Since the project was first announced in May, Platinum Properties has reduced the total number of houses in its planned single-family neighborhood from 314 to 290. The 158-acre Grantham neighborhood proposal features both a gated section for estate homes and two sections for young professionals or empty nesters.

Neighbors who spoke during Wednesday’s meeting said they’re worried the project will create an undue burden on the area’s streets and schools.

“We need to pause, step back, check on our growth a little bit and see if we’re really ready to sustain that growth,” said Catherine VanHorn, a neighboring resident.

DeReamer said he shared neighbors’ concerns about school overcrowding, especially since nearby Southeastern Elementary School already needs an overflow trailer within one year of opening.

Wednesday’s discussion also touched on the number of subdivisions already approved for the area that stand unfinished.

The plan commission has approved 3,129 lots within two miles of the petitioner’s target site in the past four years, DeReamer said. He ultimately voted against the project and questioned whether local schools could handle the potential 6,000 additional students those homes might bring.

Steve Hardin, a Faegre Drinker attorney representing Platinum Properties, said developers have continually heard concerns about impacts to the school district as the city’s residential areas started moving east. However, he said, the district found enrollment is actually flattening out.

Tony Bagato, Fishers’ planning director, said it’s likely those schools will be redistricted long before Grantham’s 290 homes are completed.

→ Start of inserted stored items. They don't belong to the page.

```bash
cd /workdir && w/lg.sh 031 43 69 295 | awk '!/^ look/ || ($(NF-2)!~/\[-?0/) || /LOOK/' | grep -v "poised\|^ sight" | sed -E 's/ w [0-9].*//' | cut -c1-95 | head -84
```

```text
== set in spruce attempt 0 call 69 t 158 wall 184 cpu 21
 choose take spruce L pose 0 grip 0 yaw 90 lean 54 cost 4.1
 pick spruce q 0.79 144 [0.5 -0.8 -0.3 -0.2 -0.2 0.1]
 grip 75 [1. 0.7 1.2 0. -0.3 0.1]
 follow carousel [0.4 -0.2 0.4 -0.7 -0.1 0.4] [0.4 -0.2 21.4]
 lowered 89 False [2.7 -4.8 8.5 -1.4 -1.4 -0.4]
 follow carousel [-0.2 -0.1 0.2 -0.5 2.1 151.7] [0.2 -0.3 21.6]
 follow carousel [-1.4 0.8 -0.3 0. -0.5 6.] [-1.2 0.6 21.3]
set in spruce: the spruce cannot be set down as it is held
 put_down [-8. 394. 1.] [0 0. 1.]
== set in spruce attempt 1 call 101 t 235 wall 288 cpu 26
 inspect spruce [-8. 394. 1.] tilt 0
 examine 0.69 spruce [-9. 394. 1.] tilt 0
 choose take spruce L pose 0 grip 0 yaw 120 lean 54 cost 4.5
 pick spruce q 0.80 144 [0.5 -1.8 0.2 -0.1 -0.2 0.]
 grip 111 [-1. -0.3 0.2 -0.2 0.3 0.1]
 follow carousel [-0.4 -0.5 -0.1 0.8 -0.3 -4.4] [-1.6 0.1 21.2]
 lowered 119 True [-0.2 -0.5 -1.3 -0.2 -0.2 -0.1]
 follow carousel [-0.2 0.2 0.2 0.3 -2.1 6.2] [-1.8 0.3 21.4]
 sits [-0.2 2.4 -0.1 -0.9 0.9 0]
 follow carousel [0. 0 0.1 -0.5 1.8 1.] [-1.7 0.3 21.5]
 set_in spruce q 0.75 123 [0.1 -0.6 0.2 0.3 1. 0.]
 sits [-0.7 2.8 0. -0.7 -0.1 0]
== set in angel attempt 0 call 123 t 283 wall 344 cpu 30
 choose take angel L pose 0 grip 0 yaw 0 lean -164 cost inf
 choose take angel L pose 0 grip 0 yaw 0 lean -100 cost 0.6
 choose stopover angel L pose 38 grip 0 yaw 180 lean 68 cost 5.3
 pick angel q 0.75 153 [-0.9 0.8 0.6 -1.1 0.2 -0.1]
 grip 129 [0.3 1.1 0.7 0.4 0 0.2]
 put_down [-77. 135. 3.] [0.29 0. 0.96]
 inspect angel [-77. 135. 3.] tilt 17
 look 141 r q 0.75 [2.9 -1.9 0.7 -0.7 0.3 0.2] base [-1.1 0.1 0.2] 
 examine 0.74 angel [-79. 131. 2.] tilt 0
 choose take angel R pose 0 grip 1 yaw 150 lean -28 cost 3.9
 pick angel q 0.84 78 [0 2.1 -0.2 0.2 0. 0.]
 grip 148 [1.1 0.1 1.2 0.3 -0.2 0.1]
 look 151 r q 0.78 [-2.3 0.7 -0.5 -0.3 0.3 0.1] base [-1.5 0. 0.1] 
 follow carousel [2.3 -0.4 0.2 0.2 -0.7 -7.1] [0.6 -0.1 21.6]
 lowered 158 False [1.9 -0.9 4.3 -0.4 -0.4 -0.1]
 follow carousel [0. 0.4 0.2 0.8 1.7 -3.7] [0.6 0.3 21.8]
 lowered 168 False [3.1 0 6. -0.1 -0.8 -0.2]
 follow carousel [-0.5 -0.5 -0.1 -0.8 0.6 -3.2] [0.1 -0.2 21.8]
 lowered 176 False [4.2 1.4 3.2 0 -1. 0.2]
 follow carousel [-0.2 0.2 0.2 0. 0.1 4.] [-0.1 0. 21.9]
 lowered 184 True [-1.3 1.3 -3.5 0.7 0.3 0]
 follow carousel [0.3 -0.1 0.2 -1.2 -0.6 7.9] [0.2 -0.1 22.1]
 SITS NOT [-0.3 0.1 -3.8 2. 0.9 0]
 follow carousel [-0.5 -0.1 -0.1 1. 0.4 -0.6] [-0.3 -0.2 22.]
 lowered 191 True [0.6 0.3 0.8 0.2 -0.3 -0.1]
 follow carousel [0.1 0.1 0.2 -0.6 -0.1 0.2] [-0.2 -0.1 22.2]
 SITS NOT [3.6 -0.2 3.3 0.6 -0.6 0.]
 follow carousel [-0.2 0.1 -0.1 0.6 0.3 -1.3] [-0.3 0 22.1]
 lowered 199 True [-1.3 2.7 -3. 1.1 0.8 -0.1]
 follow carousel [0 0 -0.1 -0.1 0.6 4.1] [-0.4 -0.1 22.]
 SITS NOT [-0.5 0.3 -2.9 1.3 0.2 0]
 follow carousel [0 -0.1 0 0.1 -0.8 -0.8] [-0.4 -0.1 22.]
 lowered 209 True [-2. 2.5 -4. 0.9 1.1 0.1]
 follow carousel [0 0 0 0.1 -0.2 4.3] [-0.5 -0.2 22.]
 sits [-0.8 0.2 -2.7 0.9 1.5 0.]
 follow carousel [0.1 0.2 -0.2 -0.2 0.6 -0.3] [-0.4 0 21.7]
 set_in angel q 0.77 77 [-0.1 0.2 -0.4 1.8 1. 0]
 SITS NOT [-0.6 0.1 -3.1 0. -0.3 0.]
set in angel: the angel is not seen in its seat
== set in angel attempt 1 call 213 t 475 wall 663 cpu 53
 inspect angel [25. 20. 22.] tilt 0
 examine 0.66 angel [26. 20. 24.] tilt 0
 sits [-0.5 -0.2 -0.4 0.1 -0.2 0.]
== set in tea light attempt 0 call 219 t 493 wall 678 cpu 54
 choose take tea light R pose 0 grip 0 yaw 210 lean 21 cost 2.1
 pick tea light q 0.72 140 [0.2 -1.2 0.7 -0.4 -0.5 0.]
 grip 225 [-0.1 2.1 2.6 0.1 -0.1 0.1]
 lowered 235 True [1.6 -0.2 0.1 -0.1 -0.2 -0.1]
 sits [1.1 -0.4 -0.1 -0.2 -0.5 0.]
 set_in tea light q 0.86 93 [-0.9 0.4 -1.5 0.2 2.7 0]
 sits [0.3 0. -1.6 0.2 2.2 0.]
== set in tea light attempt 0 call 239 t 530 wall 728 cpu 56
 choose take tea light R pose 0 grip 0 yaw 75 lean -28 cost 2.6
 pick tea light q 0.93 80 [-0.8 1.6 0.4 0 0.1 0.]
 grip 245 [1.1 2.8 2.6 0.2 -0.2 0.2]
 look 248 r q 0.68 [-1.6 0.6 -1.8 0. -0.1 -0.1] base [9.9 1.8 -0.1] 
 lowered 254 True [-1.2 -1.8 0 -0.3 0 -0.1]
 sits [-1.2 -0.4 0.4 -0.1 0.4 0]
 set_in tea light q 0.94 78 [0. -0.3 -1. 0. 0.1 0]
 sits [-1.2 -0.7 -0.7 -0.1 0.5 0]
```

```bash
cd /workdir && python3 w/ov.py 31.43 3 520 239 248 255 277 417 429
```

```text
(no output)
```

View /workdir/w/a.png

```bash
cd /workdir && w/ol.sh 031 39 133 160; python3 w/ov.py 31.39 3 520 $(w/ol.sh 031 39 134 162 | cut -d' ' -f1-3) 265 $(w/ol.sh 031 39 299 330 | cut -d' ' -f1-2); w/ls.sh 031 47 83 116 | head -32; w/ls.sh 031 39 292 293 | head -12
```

Commission member Pete Peterson said he voted in favor of the project because Platinum Properties—or the next developer to come along—could build 261 homes there without council approval. He said he’d rather send a favorable recommendation to the city council for its September meeting based on the petitioner’s voluntary tree-preservation plans, trail connections and other features.

“I’m trying to drive the best development I possibly can because it’s not going to stop,” Peterson said.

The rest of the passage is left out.